Below we have added a somewhat larger chart of the CRB Index to show how the rally appears to have run into the down trending resistance line that connects the 2008 top with the highs from early 2011.

Keeping in mind the carnage witnessed through the second half of 2008 and the bearish resolution for cyclical asset prices through the second and third quarters of 2011 we have to admit that the CRB Index stalling out and turning lower at this juncture is somewhat unnerving.

Our view is that while we appreciated the way the stock market rallied we were bothered by the ‘way’ it rallied or, perhaps, by the intermarket levers that helped push prices upwards.

To explain… at top right is a chart of the U.S. Dollar Index (DXY) futures and the CRB Index.

Commodity prices rose in response to a weaker dollar. In a sense the CRB Index went from 320 in March with the DXY around 79 down to 270 into June on a stronger dollar before moving back up to 320 as the dollar corrected back to 79.

Our view is that trend from the last decade was powered by dollar weakness and our conviction is that the markets don’t do the same thing two decades in a row.

The chart at middle compares the Japanese yen futures with the ratio between the share prices of Panasonic (PC) and FreePort McMoRan (FCX).

PC is part of the ‘Japan’ theme and represents one facet of the consumer discretionary trend. FCX is more of a ‘China’ theme and relates to Asian capital spending.

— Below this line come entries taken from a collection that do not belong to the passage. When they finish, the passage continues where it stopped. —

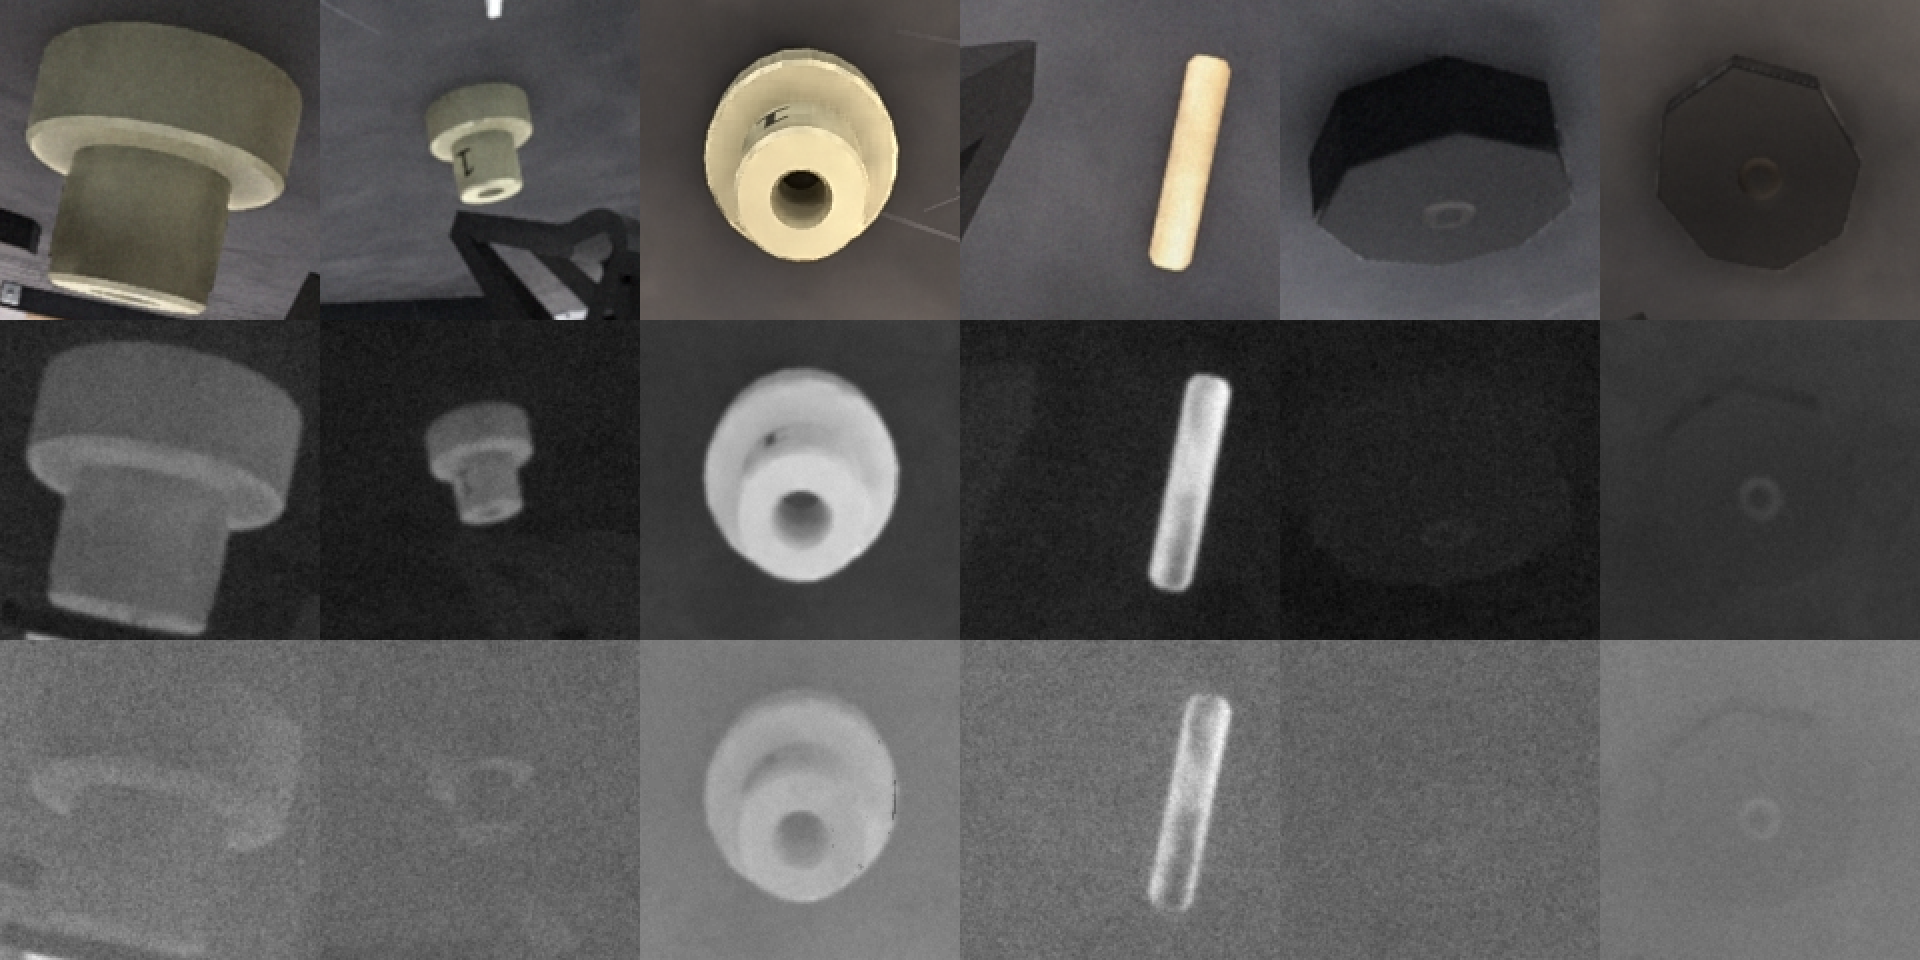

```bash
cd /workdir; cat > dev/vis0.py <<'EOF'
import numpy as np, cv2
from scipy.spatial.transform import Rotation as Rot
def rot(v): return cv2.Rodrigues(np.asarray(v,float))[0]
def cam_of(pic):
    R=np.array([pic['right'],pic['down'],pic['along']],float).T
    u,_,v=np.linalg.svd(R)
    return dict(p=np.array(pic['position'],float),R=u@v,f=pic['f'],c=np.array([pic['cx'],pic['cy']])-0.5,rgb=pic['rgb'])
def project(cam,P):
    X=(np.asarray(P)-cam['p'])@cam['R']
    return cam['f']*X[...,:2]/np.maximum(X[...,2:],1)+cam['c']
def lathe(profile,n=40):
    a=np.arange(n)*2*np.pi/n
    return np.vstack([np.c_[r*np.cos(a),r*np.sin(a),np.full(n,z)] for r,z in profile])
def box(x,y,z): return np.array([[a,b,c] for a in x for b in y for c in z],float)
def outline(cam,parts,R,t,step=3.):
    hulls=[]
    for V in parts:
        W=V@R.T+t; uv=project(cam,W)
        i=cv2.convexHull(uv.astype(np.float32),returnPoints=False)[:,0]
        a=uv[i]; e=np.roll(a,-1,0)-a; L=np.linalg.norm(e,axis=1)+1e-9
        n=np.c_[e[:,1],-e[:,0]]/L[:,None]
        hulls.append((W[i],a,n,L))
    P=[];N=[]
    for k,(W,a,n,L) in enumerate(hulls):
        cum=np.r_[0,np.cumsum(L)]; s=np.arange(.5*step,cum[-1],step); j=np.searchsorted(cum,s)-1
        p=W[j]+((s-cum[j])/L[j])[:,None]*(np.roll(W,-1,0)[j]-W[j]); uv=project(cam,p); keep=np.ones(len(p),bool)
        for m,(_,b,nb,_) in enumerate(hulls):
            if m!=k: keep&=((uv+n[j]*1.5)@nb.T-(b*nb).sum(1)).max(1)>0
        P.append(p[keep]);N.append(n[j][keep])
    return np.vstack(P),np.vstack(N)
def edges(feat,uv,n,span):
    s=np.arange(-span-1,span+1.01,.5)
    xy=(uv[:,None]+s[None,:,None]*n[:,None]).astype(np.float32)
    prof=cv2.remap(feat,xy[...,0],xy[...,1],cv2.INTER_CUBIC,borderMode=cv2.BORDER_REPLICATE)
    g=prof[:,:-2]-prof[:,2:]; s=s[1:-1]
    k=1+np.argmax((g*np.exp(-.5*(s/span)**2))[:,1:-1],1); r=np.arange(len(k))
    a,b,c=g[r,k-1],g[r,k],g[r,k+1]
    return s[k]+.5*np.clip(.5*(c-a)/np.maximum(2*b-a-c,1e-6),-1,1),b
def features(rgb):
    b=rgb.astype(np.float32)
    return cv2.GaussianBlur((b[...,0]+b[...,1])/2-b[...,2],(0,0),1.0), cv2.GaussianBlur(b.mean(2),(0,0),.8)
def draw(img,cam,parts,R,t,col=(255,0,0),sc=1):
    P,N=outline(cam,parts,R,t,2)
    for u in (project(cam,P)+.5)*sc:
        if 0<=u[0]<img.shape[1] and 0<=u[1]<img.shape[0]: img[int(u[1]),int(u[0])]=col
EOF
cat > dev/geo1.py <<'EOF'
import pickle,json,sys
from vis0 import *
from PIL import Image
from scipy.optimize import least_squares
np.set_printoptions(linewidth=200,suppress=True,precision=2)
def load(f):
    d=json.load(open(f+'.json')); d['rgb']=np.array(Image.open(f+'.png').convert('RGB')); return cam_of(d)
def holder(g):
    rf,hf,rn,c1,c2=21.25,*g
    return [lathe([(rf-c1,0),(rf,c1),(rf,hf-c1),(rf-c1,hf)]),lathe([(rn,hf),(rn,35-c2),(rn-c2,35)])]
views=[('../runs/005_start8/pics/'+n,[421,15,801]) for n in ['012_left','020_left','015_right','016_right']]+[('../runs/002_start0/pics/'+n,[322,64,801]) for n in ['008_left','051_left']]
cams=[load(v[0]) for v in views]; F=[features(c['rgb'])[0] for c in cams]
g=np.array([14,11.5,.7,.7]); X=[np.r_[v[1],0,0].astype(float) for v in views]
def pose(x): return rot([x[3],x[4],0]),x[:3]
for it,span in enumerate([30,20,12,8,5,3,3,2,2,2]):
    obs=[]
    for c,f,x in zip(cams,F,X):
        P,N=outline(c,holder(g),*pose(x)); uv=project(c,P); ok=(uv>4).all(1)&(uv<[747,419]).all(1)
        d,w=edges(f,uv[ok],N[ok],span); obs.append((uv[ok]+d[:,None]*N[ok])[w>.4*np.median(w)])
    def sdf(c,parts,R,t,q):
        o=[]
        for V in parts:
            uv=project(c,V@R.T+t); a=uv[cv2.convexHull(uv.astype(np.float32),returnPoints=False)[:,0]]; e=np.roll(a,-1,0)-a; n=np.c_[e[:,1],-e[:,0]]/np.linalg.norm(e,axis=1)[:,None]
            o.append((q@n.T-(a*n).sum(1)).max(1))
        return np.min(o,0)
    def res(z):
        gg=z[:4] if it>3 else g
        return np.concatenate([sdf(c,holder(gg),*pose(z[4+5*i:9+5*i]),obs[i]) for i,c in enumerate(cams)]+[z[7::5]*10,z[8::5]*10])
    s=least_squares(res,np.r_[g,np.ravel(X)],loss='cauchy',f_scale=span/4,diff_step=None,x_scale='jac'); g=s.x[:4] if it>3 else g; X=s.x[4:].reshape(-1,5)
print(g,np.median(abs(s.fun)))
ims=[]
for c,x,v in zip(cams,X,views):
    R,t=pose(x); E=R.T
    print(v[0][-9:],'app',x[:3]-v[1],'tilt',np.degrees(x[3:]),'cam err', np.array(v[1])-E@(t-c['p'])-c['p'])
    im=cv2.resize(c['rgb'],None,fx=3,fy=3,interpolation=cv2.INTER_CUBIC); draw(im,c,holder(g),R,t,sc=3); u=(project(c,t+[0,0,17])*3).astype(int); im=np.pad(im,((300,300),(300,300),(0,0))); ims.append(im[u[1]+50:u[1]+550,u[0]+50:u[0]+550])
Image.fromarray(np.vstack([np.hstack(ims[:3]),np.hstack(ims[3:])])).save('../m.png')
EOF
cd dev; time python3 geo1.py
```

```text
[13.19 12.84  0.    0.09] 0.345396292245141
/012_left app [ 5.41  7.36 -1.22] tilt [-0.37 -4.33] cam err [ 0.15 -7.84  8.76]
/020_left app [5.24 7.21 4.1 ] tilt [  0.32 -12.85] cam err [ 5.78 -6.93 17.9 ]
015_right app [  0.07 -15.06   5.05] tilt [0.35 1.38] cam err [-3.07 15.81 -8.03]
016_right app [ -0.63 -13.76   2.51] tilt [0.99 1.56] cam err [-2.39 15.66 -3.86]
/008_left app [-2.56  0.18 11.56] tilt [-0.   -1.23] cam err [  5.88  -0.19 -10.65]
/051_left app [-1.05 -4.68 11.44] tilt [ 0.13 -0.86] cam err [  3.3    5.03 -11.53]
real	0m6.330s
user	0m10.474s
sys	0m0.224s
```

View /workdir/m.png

The expectation was that the trend for the current decade would be driven by strength in the consumer discretionary and, to a less extent, tech sectors. In other words… the PC/FCX ratio should rise. In order for this to happen the Japanese yen has to weaken.

The point? We had a frantic cyclical rally on dollar weakness instead of yen weakness. This pushed the commodity cyclicals higher instead of the consumer cyclicals. We would prefer to see the trend driven by yen and bond price weakness instead of being levered up off of dollar weakness.